This recent article http://www.mnn.com/money/personal-finance/stories/why-divorce-is-bad-for-the-economy posits that divorce is bad for the economy because of the resulting depletion of human capital.  Inarguable.  But after two failed marriages and being under financial pressure ever since, I have come to focus on another kind of capital– relationship capital. Yes divorce costs massive financial capital on a personal and, according to the article, societal level.  Some of end up paying for it for decades.  But more fundamentally, divorce is the result of a loss of capital in the relationship itself.

For those readers still in a relationship– albeit maybe hanging by a thread– or those contemplating (or fearing) plunging into new ones (that’s right I used that metaphor, deal with it), the punch line of my cautionary tale is the formula: relationship capital = time X (mutual love and respect).
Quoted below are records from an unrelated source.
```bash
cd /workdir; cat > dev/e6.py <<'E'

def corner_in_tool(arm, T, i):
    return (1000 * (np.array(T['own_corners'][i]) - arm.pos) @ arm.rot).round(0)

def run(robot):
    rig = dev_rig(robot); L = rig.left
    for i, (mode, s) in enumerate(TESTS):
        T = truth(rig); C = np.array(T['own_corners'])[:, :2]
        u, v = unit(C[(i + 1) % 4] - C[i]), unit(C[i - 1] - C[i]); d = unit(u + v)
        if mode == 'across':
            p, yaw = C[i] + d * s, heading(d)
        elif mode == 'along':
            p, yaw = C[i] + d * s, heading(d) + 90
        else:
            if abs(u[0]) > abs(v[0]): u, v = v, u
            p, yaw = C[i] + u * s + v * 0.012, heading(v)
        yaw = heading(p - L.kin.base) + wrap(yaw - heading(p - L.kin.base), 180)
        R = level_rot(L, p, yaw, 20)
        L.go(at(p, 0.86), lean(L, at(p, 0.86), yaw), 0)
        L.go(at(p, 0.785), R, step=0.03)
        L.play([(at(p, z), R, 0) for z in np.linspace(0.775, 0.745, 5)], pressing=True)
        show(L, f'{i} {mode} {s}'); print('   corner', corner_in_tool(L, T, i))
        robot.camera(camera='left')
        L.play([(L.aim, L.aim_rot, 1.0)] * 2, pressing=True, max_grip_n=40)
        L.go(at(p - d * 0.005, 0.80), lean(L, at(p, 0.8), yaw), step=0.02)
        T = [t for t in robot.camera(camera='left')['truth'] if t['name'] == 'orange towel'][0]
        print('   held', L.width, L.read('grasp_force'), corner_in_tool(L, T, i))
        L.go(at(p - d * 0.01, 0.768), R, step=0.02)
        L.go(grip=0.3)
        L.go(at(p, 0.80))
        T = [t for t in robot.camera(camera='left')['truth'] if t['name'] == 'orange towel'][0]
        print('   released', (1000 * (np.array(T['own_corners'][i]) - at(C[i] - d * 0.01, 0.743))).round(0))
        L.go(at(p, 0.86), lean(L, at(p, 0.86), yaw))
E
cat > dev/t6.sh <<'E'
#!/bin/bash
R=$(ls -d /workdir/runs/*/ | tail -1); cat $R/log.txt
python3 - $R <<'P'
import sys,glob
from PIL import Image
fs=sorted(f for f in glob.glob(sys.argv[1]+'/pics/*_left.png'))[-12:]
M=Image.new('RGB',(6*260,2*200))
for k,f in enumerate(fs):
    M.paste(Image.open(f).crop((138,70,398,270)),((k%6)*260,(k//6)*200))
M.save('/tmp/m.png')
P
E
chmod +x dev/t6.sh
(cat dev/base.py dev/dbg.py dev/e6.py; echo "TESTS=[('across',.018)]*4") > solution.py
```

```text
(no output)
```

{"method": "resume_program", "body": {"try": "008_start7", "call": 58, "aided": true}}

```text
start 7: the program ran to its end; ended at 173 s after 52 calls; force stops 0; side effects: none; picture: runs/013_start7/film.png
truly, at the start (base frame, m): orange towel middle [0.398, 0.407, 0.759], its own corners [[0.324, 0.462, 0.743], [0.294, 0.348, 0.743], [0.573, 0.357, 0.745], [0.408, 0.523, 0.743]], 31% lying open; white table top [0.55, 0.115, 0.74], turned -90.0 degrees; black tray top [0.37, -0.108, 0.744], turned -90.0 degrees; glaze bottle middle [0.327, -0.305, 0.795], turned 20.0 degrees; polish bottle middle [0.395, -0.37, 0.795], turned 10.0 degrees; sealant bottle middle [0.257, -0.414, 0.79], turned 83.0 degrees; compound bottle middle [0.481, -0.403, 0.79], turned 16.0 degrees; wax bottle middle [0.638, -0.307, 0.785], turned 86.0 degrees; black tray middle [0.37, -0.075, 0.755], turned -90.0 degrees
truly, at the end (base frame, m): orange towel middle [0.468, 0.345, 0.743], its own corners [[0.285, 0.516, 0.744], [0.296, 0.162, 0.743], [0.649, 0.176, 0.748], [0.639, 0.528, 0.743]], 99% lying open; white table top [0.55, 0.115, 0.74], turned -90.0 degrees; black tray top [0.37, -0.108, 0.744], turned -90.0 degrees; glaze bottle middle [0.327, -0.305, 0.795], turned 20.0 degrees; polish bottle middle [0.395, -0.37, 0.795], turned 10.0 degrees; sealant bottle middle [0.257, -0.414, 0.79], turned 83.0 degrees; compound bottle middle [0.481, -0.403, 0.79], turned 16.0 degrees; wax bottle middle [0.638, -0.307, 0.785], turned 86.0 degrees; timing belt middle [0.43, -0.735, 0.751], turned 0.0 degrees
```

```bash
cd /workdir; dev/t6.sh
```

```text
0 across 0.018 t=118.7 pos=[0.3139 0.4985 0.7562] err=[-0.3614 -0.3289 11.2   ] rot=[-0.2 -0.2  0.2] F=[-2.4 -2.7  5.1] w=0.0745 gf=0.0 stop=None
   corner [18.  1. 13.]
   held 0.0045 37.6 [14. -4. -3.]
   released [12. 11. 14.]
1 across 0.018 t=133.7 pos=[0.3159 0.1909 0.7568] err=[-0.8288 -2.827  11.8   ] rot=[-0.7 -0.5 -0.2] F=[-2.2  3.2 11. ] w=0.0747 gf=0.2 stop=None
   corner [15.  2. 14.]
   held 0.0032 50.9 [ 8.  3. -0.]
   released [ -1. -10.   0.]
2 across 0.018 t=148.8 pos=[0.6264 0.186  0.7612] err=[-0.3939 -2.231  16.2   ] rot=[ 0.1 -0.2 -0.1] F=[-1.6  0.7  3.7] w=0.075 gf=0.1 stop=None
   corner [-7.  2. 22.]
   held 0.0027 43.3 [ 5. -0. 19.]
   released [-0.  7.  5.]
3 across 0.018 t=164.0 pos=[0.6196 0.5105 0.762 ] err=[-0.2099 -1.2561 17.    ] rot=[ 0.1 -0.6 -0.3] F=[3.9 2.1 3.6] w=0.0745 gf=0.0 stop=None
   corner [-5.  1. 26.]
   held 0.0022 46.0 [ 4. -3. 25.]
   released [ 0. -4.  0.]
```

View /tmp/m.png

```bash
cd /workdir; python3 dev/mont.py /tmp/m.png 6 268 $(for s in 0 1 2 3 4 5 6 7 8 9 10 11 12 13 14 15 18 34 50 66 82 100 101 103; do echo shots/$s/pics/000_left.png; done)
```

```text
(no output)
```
Now, let me backtrack from being formulaic to say- if we marry young, it’s  likely we picked
wrong.  How likely?  50% likely.  Oversimplified?  Yeah, so?  It makes my head hurt less.  If you pick wrong, the above formula doesn’t apply.  Instead you’re in a half-life situation.  The relationship has a half life since infatuation, great sex, whatever drew you in, will serve as glue for just so long until ultimately, you become rubber, she becomes glue and the relationship lessens in romance at a rate of 50% per year (that’s right, makes my head hurt less) until all that’s left is a teeny tiny thread of connection which eventually is broken by a butterfly or rose petal alighting on it.  And then, after two years or ten, after two kids or maybe just a Bassett hound, you bite the bullet, possibly so big you break a tooth or bank or two, get set back like 10 years in every way possible, and chalk it up to youthful inexperience.  Actually, forget that, you will probably blame your spouse, because who wants to blame ourselves?

But lets say you picked right.  Well, for starters “right” is not absolute here.  Nothing is, except the sky, global
warming, the fact that Mitt Romney will say anything and its opposite to get elected, the fact that everyone we know will die someday.  That’s right, die.  Buzzkill?   Read on!  Right means you actually thought about it when not having an orgasm.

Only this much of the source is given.